8. It is the single most important contract you will ever sign in your life, and you have no idea of its implications when you sign it.
Young people getting married are in the throws love. You need to have been married for a long time to understand what marriage is. If you sign a prenup, you are signing away rights that will become very important to you in future years. And this is the single most valuable contact you will likely ever sign.
9. They encourage money manipulation and greed over sharing, openness and generosity.
Prenups define “separate property” as the property you get to keep and control during your marriage. People with prenups tend to manipulate their property during the marriage by adding to their “separate property”. By “protecting yourself” (the ostensible reason for the prenup) you have succeeded in leading to a dysfunctional marriage which is now more likely to fail.
10. People get prenups because they don’t understand that “the law” is the fairest way to come to a divorce settlement
Divorce law is there for a reason. There are as many different marriages as there are people. Divorce law is the way people are able to handle all these various factual differences and come to a fair result. And since divorce laws in states have been interpreted by court cases, in 99% of the time, a case settles without litigation. Trust the law to be fair. Prenups are inherently unfair.
So what to do if your fiancé drops the bomb on you and says, “We need a prenuptial agreement,” before you get married?
1. Educate your future spouse.
Understand that your spouse is probably simply deluded by the media reports and bad advice from friends and colleagues.

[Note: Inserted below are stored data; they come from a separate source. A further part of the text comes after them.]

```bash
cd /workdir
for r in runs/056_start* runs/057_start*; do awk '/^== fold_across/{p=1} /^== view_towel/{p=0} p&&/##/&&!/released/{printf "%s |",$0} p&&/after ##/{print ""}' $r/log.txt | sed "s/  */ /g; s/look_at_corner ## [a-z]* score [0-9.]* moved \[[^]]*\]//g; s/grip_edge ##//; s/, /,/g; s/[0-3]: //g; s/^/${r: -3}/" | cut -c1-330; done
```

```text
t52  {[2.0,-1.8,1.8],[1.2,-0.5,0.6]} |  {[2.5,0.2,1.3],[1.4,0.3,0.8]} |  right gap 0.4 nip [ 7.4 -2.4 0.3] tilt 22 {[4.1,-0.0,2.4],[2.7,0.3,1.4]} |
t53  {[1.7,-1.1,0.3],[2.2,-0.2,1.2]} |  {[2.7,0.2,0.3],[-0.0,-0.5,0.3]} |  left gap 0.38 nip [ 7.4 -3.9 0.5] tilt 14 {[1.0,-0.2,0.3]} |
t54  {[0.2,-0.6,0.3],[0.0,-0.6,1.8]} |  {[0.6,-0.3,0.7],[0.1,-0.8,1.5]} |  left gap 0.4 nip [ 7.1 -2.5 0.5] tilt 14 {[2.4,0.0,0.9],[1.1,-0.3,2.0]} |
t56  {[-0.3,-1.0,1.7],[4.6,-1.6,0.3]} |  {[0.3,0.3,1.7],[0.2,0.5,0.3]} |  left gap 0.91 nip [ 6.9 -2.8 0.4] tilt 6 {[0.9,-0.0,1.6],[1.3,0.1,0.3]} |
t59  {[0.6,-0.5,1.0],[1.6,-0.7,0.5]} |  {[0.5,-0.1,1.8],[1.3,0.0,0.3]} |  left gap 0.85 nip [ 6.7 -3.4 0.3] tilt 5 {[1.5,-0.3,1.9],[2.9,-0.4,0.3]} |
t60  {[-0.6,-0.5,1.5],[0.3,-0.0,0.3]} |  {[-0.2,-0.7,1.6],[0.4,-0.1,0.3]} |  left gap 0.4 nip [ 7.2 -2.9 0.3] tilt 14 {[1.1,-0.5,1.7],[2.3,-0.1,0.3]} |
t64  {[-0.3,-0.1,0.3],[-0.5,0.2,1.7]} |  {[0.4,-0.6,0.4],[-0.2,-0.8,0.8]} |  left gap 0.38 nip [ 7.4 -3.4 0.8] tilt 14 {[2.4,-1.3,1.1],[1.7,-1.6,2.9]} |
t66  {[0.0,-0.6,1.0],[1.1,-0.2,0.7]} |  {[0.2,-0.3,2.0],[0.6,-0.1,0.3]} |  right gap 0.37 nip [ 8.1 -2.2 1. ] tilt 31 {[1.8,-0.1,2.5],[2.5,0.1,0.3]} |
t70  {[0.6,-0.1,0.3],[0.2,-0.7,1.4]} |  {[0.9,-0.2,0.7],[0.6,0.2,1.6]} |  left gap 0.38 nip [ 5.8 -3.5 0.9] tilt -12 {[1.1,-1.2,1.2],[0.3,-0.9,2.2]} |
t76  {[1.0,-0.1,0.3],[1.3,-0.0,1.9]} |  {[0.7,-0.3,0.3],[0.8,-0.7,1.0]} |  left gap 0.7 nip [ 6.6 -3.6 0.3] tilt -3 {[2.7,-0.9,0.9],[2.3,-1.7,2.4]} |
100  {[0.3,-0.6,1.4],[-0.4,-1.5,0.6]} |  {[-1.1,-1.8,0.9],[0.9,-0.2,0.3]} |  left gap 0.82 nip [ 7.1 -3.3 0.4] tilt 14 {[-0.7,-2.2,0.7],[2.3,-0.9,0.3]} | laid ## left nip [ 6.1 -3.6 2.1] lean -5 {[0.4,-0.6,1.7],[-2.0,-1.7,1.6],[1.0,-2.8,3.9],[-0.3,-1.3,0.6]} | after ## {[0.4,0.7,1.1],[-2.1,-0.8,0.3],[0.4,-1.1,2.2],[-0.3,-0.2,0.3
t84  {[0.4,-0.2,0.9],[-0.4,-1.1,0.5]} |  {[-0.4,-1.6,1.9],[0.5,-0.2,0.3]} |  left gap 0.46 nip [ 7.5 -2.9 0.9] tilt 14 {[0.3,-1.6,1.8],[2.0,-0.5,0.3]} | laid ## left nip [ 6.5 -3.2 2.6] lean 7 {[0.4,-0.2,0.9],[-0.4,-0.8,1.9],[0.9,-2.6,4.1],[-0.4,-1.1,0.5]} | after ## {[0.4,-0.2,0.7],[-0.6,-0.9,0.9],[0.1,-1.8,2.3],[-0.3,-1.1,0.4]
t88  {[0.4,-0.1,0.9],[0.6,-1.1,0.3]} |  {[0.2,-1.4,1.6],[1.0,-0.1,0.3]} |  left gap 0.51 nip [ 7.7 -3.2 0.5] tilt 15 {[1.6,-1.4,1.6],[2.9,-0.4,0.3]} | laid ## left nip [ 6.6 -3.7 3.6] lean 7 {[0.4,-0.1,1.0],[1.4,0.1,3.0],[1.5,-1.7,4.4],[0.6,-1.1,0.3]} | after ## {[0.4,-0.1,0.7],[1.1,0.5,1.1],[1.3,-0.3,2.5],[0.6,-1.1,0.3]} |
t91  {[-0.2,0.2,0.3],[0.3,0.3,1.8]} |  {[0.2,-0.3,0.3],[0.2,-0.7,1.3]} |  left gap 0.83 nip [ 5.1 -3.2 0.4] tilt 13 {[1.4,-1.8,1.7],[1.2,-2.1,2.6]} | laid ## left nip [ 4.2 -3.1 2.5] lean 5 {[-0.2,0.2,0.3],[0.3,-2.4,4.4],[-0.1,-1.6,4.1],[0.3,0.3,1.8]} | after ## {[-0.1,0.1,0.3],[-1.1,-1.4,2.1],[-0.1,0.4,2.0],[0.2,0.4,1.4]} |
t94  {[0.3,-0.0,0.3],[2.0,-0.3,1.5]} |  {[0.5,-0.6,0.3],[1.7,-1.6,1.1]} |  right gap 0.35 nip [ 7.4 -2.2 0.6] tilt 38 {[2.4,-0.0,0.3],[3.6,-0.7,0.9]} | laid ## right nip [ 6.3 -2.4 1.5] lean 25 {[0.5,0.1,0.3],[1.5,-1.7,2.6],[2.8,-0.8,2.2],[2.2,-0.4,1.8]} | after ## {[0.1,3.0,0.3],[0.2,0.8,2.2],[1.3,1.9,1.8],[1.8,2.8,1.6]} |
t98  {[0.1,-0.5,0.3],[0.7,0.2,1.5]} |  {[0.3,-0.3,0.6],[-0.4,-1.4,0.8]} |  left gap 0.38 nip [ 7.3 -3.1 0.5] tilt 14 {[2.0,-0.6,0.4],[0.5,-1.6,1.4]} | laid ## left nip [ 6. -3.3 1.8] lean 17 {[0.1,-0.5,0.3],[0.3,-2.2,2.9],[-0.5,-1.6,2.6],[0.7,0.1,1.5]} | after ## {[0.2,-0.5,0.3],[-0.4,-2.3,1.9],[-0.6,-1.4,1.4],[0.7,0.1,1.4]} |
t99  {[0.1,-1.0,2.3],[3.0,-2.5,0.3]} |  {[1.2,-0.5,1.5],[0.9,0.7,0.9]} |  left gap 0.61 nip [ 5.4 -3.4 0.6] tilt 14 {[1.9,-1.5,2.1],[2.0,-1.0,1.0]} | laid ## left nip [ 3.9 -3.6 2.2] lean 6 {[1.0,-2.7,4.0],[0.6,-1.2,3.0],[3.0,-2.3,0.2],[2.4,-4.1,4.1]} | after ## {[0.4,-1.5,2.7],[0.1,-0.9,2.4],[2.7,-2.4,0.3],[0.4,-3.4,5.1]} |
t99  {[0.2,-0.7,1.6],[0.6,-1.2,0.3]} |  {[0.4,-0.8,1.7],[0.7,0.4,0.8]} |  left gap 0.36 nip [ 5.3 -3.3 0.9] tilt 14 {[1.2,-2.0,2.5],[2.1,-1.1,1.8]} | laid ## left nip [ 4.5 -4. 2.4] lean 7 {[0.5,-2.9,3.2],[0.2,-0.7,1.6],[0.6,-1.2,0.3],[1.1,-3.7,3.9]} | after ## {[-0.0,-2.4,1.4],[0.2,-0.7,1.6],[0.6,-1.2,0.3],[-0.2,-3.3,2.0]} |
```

Give your future spouse this article and my other articles posted on the internet to read. Go with him/her to a lawyer who can explain the rules of marriage, divorce, and inheritance to both of you. Don’t give up any rights without understanding what they are and how they might play out in a marriage of 30 years that ends in death or divorce. This information will be eye opening and demonstrate the unfairness of the prenup
2. Have a mediated prenup if you must have one.
A neutral mediator can guide you through the process by encouraging open communication. He or she can help you find a fair and reasonable coming together of aims face-to-face, not through dueling attorneys. The process will be under your control. With a good mediator, a party will feel free to say he or she doesn’t want a prenup, and that thought should and will be fully explored in the mediation.
3. Make the prenup as least restrictive as possible.
Selfishness kills a marriage. Generosity makes it thrive. Your mediator can help you make the prenup less restrictive. They can sketch out an area of financial joint venture in the marriage. If you are working with attorneys, don’t assume they will think about doing this without your asking them. Most attorneys unthinkingly use a standard scorched-earth version agreement.
Conclusion: So don’t swallow the Kool-Aid and think that prenups are the best thing for your upcoming marriage since sliced bread. In spite of the recent media blitz on prenups, it’s not true. There is no better way to destroy your marriage before it’s even started than to have a prenup. If you choose to be married, do it fairly and generously. Trust in the tradition of marriage as a sharing of everything, including finances. Trust in the law to treat both of you fairly should you decide to end your marriage.